En el hospital, los agentes no permitieron que los médicos se acercaran al cuerpo de Rodríguez, según le dijeron testigos a la madre. Presentó una denuncia ante el CICPC. La fiscal a cargo del caso prácticamente no habló con ella, según afirmó, salvo para pedirle que admitiera que su hijo era un delincuente. La fiscal le comunicó a la madre de Rodríguez que había dos órdenes de detención en su contra, por robo y homicidio, pero le indicaron que no tenía derecho a verlas. Cuando una búsqueda de antecedentes penales de Rodríguez no dio resultados positivos, contó su madre, la fiscal le dijo que su hijo probablemente había sobornado a alguien para que limpiara su prontuario.
Testimonio de Génesis Romero (seudónimo)
Alrededor de las 4:30 a.m., una mañana de la primera mitad de 2019, la madre de Génesis Romero entró en el dormitorio de su hija, en su apartamento del cuarto piso, para decirle que agentes de las FAES estaban frente al edificio, contó Romero, una psicóloga de 27 años. Los agentes llamaron a la puerta y, como la madre de Romero dudó, le gritaron que abriera o dispararían.

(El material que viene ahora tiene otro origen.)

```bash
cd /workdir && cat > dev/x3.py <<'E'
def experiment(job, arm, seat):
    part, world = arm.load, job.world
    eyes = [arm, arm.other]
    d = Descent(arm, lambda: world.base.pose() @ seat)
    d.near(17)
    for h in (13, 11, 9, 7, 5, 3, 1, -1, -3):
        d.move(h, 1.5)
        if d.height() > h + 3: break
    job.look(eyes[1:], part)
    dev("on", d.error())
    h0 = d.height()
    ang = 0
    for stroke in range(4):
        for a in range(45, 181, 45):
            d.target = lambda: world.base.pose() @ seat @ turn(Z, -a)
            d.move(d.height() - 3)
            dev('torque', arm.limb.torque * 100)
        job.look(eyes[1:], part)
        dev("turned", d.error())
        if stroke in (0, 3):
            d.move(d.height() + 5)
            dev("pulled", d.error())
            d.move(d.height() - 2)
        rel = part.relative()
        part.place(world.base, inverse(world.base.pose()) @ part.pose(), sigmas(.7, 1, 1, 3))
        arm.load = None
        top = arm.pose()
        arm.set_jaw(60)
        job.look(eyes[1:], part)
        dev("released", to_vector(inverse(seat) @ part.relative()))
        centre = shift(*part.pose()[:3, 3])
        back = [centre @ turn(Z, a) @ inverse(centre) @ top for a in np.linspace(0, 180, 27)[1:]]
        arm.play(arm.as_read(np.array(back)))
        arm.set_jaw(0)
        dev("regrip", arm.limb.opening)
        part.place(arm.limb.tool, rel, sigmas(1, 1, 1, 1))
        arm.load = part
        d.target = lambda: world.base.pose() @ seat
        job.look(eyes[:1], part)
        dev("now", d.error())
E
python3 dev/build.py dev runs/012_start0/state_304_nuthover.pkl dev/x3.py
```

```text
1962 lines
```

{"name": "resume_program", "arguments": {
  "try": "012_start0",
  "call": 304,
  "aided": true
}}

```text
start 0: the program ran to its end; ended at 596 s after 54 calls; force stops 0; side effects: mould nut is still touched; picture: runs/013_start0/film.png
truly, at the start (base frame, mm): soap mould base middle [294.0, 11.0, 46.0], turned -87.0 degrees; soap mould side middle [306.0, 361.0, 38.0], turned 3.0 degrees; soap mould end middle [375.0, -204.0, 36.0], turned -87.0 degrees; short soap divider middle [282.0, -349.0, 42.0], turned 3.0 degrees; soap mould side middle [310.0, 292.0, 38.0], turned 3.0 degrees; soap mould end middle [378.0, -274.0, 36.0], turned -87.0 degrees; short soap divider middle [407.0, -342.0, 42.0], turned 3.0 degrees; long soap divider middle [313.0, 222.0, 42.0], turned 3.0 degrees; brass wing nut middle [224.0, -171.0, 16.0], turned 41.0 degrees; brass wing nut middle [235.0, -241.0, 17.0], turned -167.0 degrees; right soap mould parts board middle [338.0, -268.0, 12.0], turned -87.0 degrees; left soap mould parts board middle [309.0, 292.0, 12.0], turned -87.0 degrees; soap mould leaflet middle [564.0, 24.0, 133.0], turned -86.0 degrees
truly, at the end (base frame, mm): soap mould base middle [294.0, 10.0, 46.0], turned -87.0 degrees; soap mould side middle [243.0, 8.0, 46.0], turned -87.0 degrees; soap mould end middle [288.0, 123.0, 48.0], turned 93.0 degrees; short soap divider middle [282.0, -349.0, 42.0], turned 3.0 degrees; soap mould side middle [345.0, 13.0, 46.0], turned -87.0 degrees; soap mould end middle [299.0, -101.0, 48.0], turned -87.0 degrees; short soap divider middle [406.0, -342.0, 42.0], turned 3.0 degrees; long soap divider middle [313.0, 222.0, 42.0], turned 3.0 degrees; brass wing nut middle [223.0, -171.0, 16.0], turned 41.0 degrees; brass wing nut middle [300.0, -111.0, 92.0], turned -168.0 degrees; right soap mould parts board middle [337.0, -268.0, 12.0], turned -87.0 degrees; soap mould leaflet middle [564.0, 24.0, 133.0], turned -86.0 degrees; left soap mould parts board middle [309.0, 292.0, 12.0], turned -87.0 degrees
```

Cuando abrió la puerta, seis agentes uniformados y con el rostro cubierto entraron raudamente en la cocina —dos de ellos llevaban granadas— gritando: “¿Dónde está Efraín?”. Los agentes apuntaron a las dos mujeres con sus armas y preguntaron quién más vivía allí. Respondieron que allí no vivía ningún Efraín y que el padre de Romero estaba durmiendo, recuperándose de una enfermedad. Los agentes empujaron a la madre de Romero contra la pared y entraron en el dormitorio. Al ver que el padre de Romero no coincidía con la descripción del hombre que estaban buscando, los agentes les mostraron la fotografía de un hombre a quien Romero y sus padres no reconocieron. Al salir, los agentes se llevaron alimentos y otros artículos.
Esas redadas, llevadas a cabo por miembros de diversas fuerzas de seguridad, incluidas las FAES y la Guardia Nacional Bolivariana, desde hace años ocurren con regularidad en el vecindario de Romero, según nos dijo. Romero indicó que dos meses antes, agentes de las FAES habían matado a varias personas en su complejo de apartamentos. Alrededor de las 5 a.m., escuchó al hijo de un vecino gritar por su padre y luego dos disparos. Un vecino le dijo que agentes de las FAES se habían llevado a la madre y al niño afuera y que mataron al padre, señaló Romero. Romero vio marcas de sangre que sugerían que habían arrastrado un cuerpo por las escaleras del edificio.
Romero indicó que no presentó una denuncia ante las autoridades judiciales por temor a que ella o su familia sufrieran represalias y porque no confía en que nadie investigue lo ocurrido.